ABC is an intervention for parents of young children who have experienced adversity that helps parents recognize their children’s problematic coping strategies and recognize their own problematic parenting behaviors, so that they can create a caregiving environment that promotes their children’s bio-behavioral regulation. The intervention takes place in 10 sessions that target key issues for traumatized children and is manualized, though the relationship between the clinician and the parent is crucial to the success of the treatment. This intervention is particularly useful for foster parents of infants of toddlers 1-3-years old, high risk birth parents of infants and toddlers, and parents adopting internationally.

Two main emphases of ABC intervention are that (1) some children reject their caregivers even though they need nurturance, and (2) parents can sometimes behave in ways that frighten children, often without realizing it. When traumatized children behave in rejecting ways, their parents must learn to re-interpret their signals so that they can respond to them with effective nurturance. Also, parents who have been traumatized or frightened as young children will sometimes display an angry or frightened face to their child or even “tune out” (“dissociate”) in a way that may frighten a child. Parents with troubled past histories may also misinterpret their children’s expressions of distress and fail to respond in a comforting way. This intervention teaches parents to recognize patterns such as these in their own behavior and in that of their children so that they can learn optimal patterns of parenting behavior. These optimal behaviors include following the child’s lead with delight, attending to the child’s signals, supporting the child’s agency, and the importance of touch.

An interesting feature of this intervention is that of encouraging the parent to provide nurturance even if it doesn’t come naturally – “fake it until you make it”, as I say. We know that practicing a behavior can build new neural circuits in the brain, and ABC attempts to override the parents’ own problematic tendencies by building good nurturing behaviors that are practiced and reinforced in the relationship with the clinician. In this intervention, the parent’s problematic past is directly addressed as it is currently represented in the parent’s behavior towards her child.

PCIT is an intervention in which the clinician behind a two-way mirror coaches the parent through a bug in the parent’s ear. This is a strictly behavioral approach that incudes elements of family systems theory, learning theory, and traditional play therapy. The emphasis is on restructuring parent-child patterns, rather than modifying target behaviors. PCIT is designed to be most effective in treating disruptive behaviors.

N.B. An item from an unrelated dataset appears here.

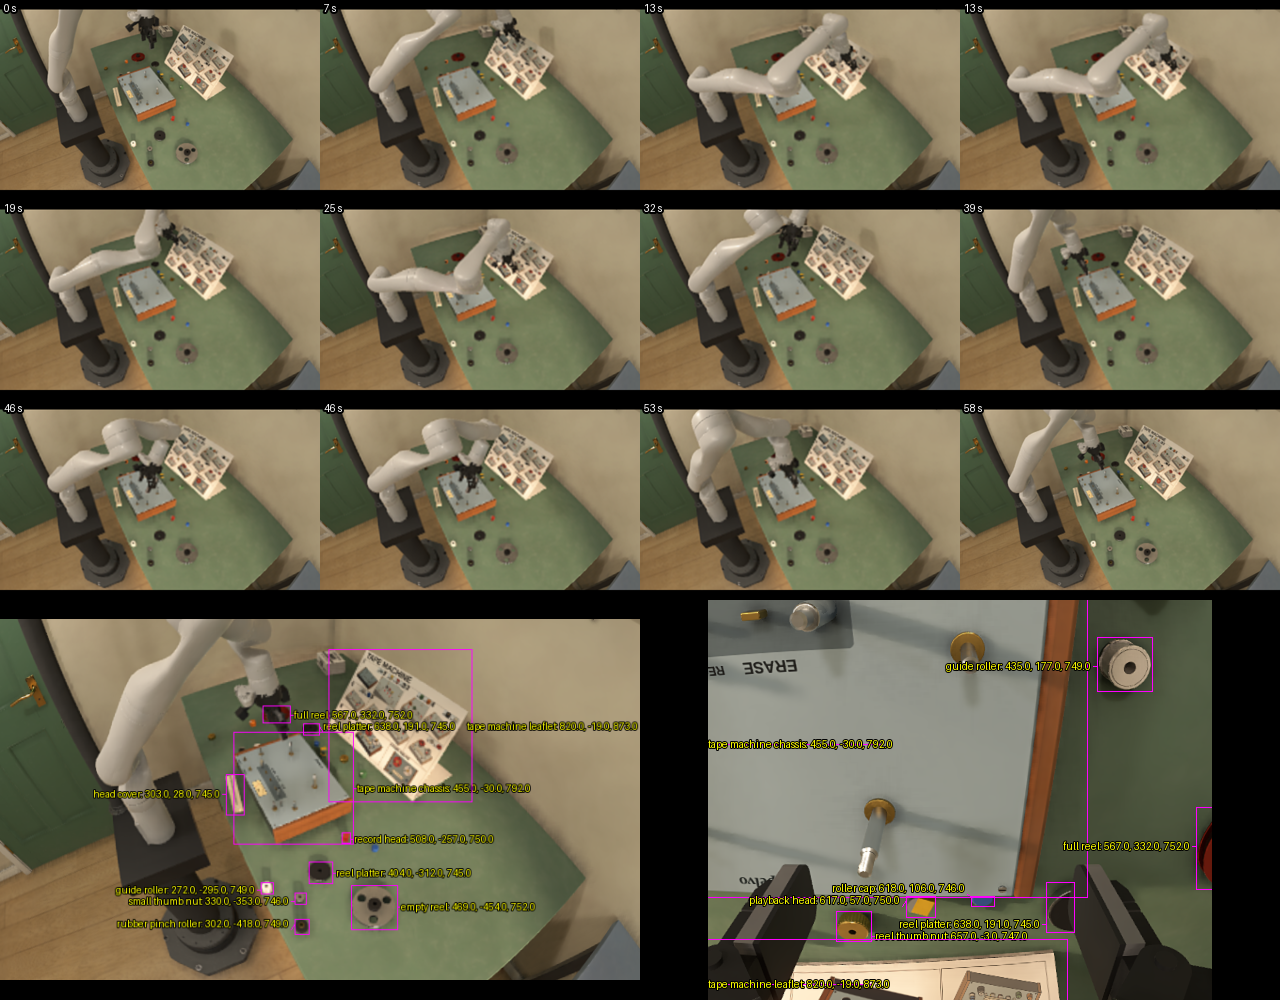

In this intervention, parents are not blamed but are given responsibility for improving their child’s behavior.

Decisions about family preservation, reunification, or permanency need to be made prior to beginning a course of PCIT, which takes place in 14-21 weekly sessions. Some of the limitations of PCIT are that it focuses on the child’s behavioral problems and parent skills but not on domestic violence, substance abuse, or parent psychopathology.

The third intervention, CPP, focuses on current stress and trauma as well as “ghosts from the nursery” in the past of the parents. This phrase is the title of a famous paper by Selma Fraiberg, a pioneer of parent-infant mental health and refers to traumatic experiences in the parents’ past that haunt them when they become parents themselves (Fraiberg, Adelson, & Shapiro, 1987). This intervention is also manualized and multi-theoretical.
The intervention uses play, physical contact, and language to further the child’s development. Symbolic play is used to create a “trauma narrative”. Games are used to help with emotional and physical regulation – such as blowing, patting, and breathing games. Mazes and other games are used to help a child gain a sense of his body in space, and touch is used to restore trust in physical contact. Another way of describing this intervention is that it is a combination of play and “unstructured developmental guidance”. Important feature of this guidance are to help the parent understand appropriate developmental expectations of their young child and to help both parent and child name and cope with strong feelings. In addition to modeling good parenting behaviors and offering concrete assistance, such as with safe housing, the clinician makes interpretations linking present to past and distant past, “ghosts in the nursery”. These interpretations create the “trauma narrative”.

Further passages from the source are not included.